Can you remember a time in your life when you were really down in the dumps? You know, really sad or depressed? Can you? Can you recall a specific time right now? Remember it? Can you put yourself into the memory of that time? What did you see? What did you hear? What were you telling yourself? How were you feeling? What might your physical demeanor have been like? Shoulders drooping? Dejected look on your face? Perhaps even tears?
And as you remember that feeling, how do you feel right now?
Sad, dejected, depressed?
Isn’t it amazing how we can let a memory have such an impact on us and how we feel mentally and physically right now, just by recalling it? This is what we call putting ourselves in a state.
Now, please stand up a minute and go to the window and look out. What do you see out there? This is what we call breaking your state. A distraction to change or clean the slate.

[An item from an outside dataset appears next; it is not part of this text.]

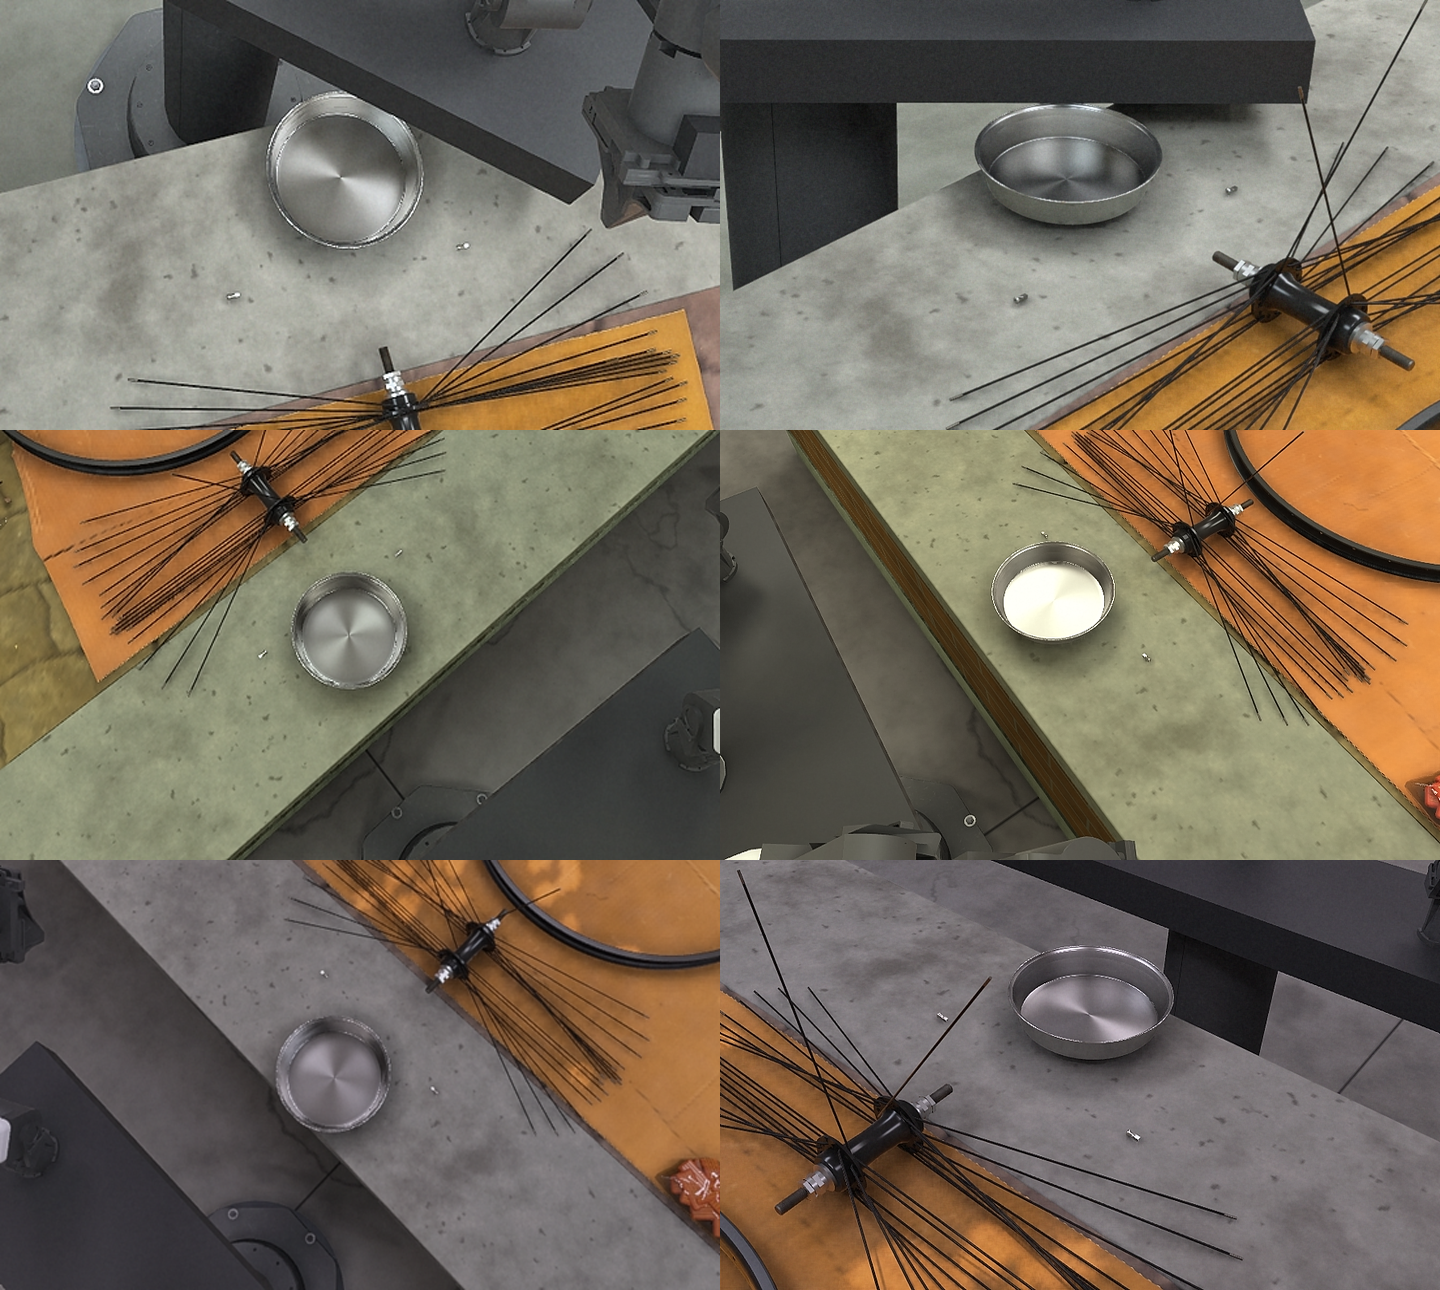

OK, can you remember a time in your life when you were really fired up excited? You know, “jumping out of your skin” enthusiastically excited? Can you? Can you recall a specific time right now? Remember one? Can you put yourself into the memory of that time? What did you see? What did you hear? What were you telling yourself? How were you feeling? What might your physical demeanor been like? Arms waving? Fist-pumps? Massive smile? Goosebumps, maybe? Jumping around? Perhaps tears – but of exuberance and joy?
And as you remember that feeling, how do you feel right now? Quite different, don’t you?
Isn’t it just as amazing how easily we can break or change our state? This is what I mean when I talk about managing your state. If you can do this exercise and tangibly notice the difference then you have learned all it takes to always be in control of your state – bar one thing – it’s a choice for you to make it so. A decision.
As professionals it is incumbent upon us to always act “professionally”. I spoke about that recently in “Confidence, Certainty and Doubt”. But when it comes to advanced “soft skills”, we also need to be “switched on and fired up”; to have an enthusiasm that inspires and is contagious so as to motivate. Nobody likes being around a “sourpuss” and certainly not when they are “moody”. It is up to us to “manage our state” and to choose “to be up”. Might I suggest being mindful of practicing this at work but also in your private life?
So, may I share a story and a secret with you? Thanx.
A little boy says to his mum:” I’m bored – what can I do”? She says: “why don’t you go and ask grandpa how he feels today?” The little one tootles off and pops grandpa the question. In a short while he comes back and says: “gee, grandpa can sure rabbit on about his sore back. I’m still bored, mum, what should I do next?”
“Why don’t you go ask grandpa his most fond memory of you?” The little boy returns almost an hour later with a smiling grandpa in tow to get a drink. No sign of a bad back.
What a difference asking the right question made. Did you get the secret?
I also like to ask the “my state” question of myself: “am I a thermostat or a thermometer? A thermometer just measures and tells you the temperature. A thermostat however adjusts the temperature, putting you in control of whether you “turn up the heat” or not. If you are (pro)actively managing your state, and being sure that you are “up” more often than not, you can’t but have a more positive impact on those around you. At home and at work, right? That would make you a thermostat. You will be influencing others in raising their energy and hopefully raising their game.
So, having learned to manage your state, you can also help others in the management of theirs, simply by learning to ask the right questions that steer them into the territory you want to be in. Smiling, laughing and people with a more positive and happy demeanor are much more fun and also easier to deal with, and usually also far more receptive to your message. You can influence that. Don’t you think it’s worth “giving it a go?”